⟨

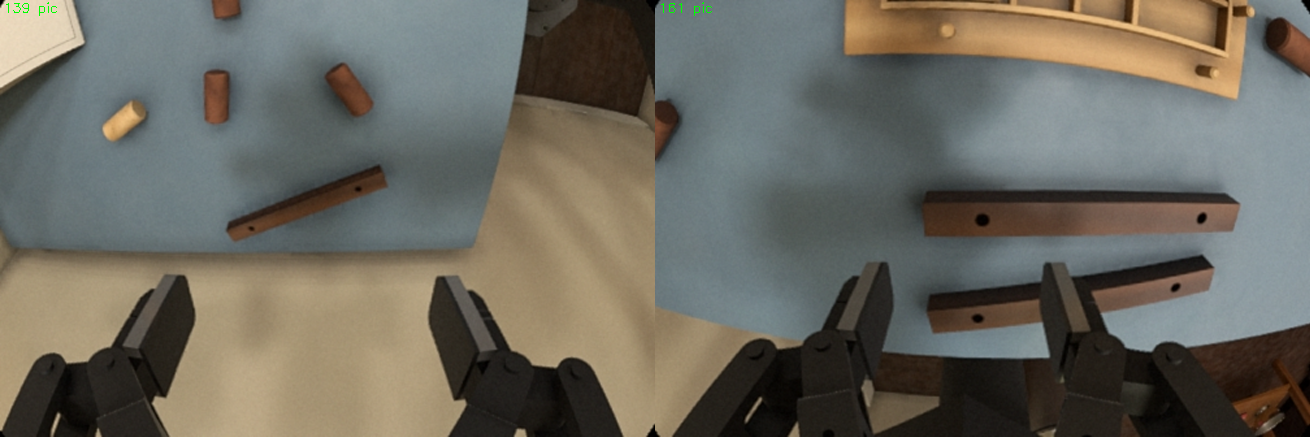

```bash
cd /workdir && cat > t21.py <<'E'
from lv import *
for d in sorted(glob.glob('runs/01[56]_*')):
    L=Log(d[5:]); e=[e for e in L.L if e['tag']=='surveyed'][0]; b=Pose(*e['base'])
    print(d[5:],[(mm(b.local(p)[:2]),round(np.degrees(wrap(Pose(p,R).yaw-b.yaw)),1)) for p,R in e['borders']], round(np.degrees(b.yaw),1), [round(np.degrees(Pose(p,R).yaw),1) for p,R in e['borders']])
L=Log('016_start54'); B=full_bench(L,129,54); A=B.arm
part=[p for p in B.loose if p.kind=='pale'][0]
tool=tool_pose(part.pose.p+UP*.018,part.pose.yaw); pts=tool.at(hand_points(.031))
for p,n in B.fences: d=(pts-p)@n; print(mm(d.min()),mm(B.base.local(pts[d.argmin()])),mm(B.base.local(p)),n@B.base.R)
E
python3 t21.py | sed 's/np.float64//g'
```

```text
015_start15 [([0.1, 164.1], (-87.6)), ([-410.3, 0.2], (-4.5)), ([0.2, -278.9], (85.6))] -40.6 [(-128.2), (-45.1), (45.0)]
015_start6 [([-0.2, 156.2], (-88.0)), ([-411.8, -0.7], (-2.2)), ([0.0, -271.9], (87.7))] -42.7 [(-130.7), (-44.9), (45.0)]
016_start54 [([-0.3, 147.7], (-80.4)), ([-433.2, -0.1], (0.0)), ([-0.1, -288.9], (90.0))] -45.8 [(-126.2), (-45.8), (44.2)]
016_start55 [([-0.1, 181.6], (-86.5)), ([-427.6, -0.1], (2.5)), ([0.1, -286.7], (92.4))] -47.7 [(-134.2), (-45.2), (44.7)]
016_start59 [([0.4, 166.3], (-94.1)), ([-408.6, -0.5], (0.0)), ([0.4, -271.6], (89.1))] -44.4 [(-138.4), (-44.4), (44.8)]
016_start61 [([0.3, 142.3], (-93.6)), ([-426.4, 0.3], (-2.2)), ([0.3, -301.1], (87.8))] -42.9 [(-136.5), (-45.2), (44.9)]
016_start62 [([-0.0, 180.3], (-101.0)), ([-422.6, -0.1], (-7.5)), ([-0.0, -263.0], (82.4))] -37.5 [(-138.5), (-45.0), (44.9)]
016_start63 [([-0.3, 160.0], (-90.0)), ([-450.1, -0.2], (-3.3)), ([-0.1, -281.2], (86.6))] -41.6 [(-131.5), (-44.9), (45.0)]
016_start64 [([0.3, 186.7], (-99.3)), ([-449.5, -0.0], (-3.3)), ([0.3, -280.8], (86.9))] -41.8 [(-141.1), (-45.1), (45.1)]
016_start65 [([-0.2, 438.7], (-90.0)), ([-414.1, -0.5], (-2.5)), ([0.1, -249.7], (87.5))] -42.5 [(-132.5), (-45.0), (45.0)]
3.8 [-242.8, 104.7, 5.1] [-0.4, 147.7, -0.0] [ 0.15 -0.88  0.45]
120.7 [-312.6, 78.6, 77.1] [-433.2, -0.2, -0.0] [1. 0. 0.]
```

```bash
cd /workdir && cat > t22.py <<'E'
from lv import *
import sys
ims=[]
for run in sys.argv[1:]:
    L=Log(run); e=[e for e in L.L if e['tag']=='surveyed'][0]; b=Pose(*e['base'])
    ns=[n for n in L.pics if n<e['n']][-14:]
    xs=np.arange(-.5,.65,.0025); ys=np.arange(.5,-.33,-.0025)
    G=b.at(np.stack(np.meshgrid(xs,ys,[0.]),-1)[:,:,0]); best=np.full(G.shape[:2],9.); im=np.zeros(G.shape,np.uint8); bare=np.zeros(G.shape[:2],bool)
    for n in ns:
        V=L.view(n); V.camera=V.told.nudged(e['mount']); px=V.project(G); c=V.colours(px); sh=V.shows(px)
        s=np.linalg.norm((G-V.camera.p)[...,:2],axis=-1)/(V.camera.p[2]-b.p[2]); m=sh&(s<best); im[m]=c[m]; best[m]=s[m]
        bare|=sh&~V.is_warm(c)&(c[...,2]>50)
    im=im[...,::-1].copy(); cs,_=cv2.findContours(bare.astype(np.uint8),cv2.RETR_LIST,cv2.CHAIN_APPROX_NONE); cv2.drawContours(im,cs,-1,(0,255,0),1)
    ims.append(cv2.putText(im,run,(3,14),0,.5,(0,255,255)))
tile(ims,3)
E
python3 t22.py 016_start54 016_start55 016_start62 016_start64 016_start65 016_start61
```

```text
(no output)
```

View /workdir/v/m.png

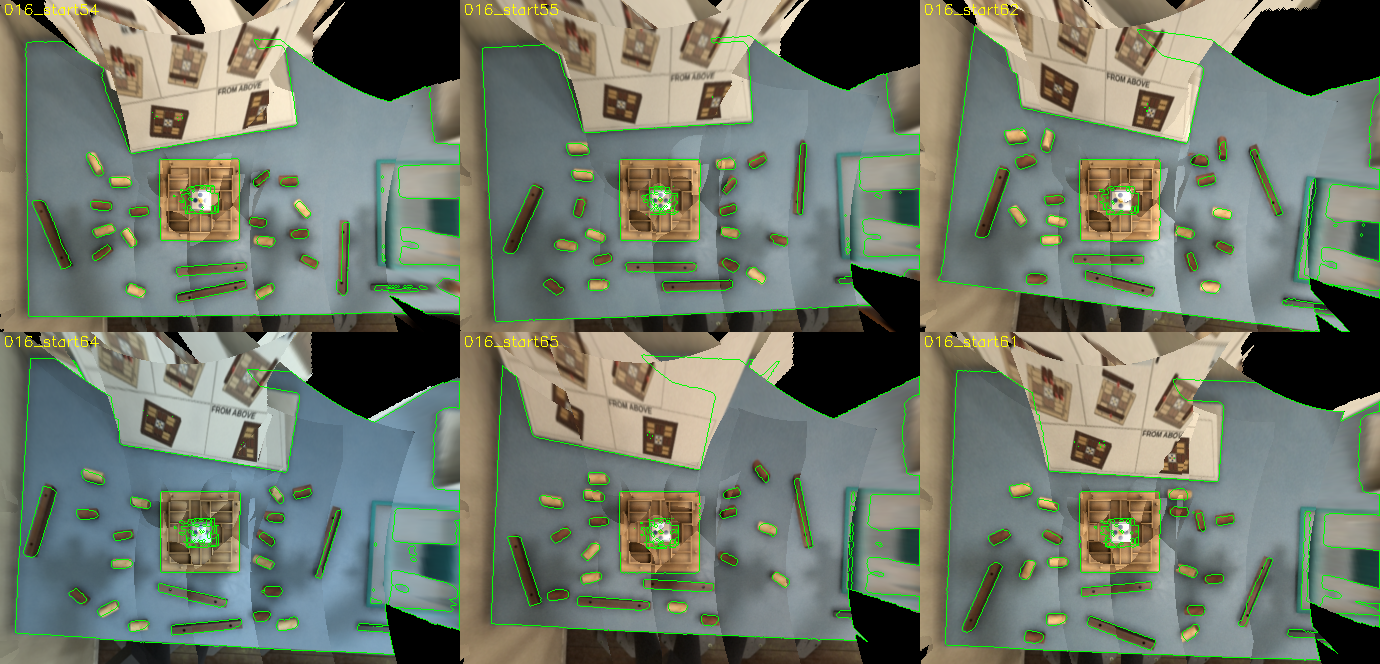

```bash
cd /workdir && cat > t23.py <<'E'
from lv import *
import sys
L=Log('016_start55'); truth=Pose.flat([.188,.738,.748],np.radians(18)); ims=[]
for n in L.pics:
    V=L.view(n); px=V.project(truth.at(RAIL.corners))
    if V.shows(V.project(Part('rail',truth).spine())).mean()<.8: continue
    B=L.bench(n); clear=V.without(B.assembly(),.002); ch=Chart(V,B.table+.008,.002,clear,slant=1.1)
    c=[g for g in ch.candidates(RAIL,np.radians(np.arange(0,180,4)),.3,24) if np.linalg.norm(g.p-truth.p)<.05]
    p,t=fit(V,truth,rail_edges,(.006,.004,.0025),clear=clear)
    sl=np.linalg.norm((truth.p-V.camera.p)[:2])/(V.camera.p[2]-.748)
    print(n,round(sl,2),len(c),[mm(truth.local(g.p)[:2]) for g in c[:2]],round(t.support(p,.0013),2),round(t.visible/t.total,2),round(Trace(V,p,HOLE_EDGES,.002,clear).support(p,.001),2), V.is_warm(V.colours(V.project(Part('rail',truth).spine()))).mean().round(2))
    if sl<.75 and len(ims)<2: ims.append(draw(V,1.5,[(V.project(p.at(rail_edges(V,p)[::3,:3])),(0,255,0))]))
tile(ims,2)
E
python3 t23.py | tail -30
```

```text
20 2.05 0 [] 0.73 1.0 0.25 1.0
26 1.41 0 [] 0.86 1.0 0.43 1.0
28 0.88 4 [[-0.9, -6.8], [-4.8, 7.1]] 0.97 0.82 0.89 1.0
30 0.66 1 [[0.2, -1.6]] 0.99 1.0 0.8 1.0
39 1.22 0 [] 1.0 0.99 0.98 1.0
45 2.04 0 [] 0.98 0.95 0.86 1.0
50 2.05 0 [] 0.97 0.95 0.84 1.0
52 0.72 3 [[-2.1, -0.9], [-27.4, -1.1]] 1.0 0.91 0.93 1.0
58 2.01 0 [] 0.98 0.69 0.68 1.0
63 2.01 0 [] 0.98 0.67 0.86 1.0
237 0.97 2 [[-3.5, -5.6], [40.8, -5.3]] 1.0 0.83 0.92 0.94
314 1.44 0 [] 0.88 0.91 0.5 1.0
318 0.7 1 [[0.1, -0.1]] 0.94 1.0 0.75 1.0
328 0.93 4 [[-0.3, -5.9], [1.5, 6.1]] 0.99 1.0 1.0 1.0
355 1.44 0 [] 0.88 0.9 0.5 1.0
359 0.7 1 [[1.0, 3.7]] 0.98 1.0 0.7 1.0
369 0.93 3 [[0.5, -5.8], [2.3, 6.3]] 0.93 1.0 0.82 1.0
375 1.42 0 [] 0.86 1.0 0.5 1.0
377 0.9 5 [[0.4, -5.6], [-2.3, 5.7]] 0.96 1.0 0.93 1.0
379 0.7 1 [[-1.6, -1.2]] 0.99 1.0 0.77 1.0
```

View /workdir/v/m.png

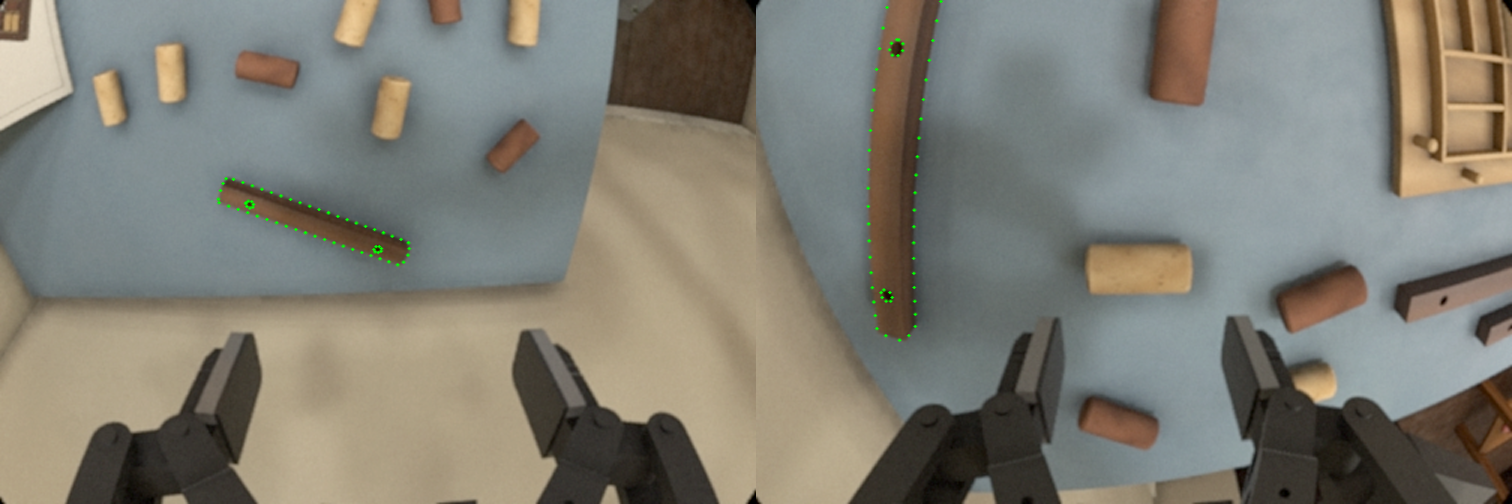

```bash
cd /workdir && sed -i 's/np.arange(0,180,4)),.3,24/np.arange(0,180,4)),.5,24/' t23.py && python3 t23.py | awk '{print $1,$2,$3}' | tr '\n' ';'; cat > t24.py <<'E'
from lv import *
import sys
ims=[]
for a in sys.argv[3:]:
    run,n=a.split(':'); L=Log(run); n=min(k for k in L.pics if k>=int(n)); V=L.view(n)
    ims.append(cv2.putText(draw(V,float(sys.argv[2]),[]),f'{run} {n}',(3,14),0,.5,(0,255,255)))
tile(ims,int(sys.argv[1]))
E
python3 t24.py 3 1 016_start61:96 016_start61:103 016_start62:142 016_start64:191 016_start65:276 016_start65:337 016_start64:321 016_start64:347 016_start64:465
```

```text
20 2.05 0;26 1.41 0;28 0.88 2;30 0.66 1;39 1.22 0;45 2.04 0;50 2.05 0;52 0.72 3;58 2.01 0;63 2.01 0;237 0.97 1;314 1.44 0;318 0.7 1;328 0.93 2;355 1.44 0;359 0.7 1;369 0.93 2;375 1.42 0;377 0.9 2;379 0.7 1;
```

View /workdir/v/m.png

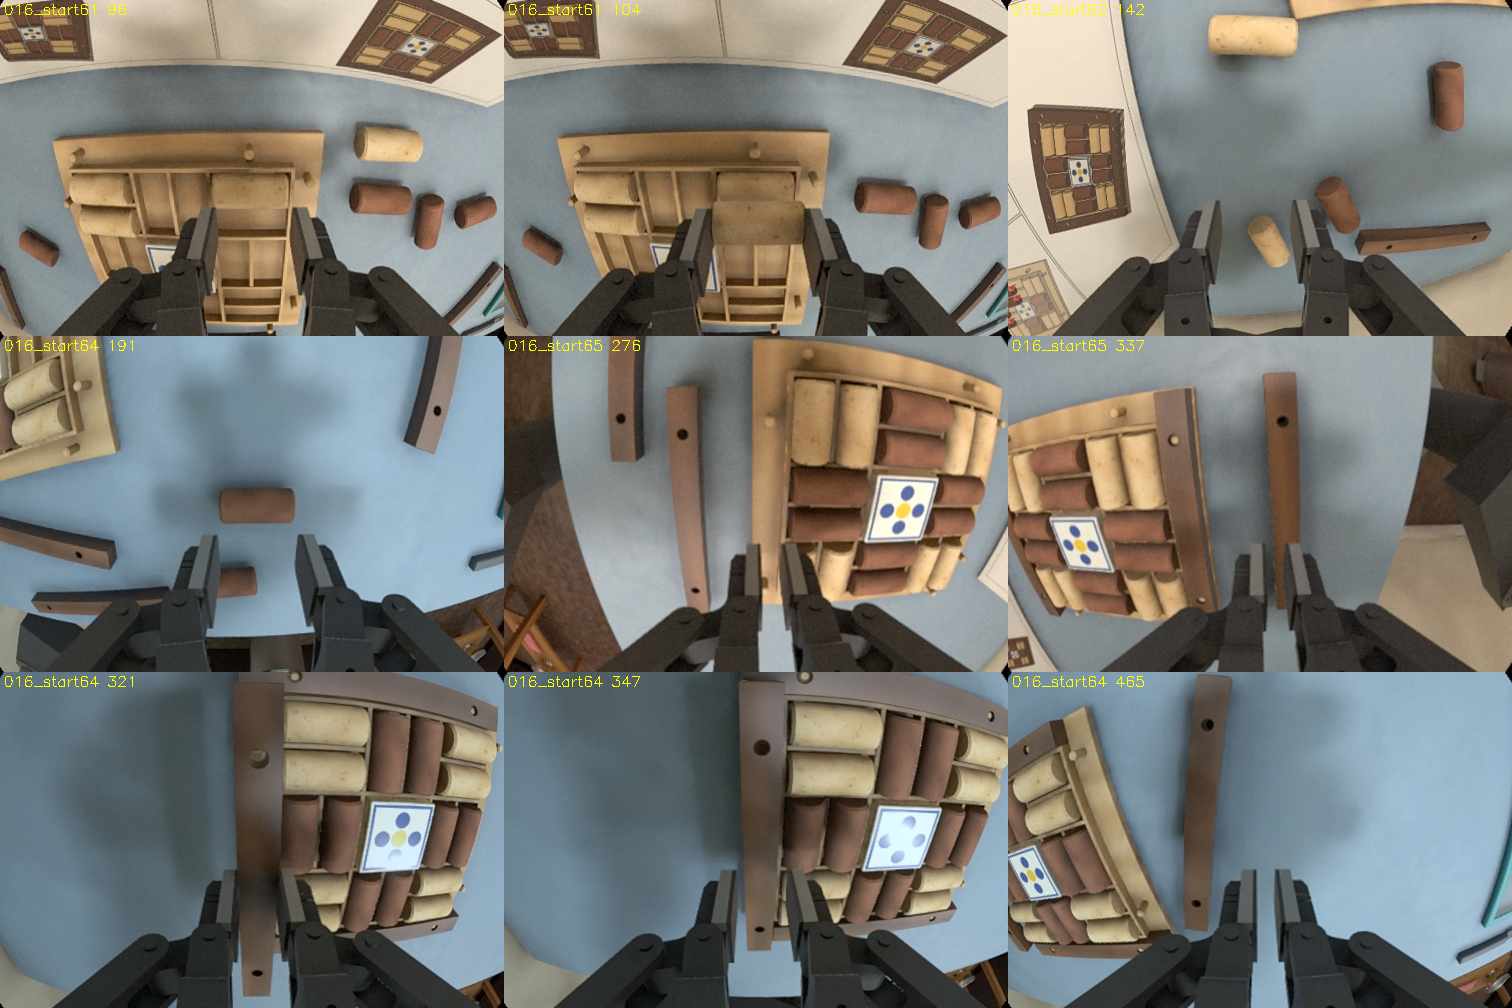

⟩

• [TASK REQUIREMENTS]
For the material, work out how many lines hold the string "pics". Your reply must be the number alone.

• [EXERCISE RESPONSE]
3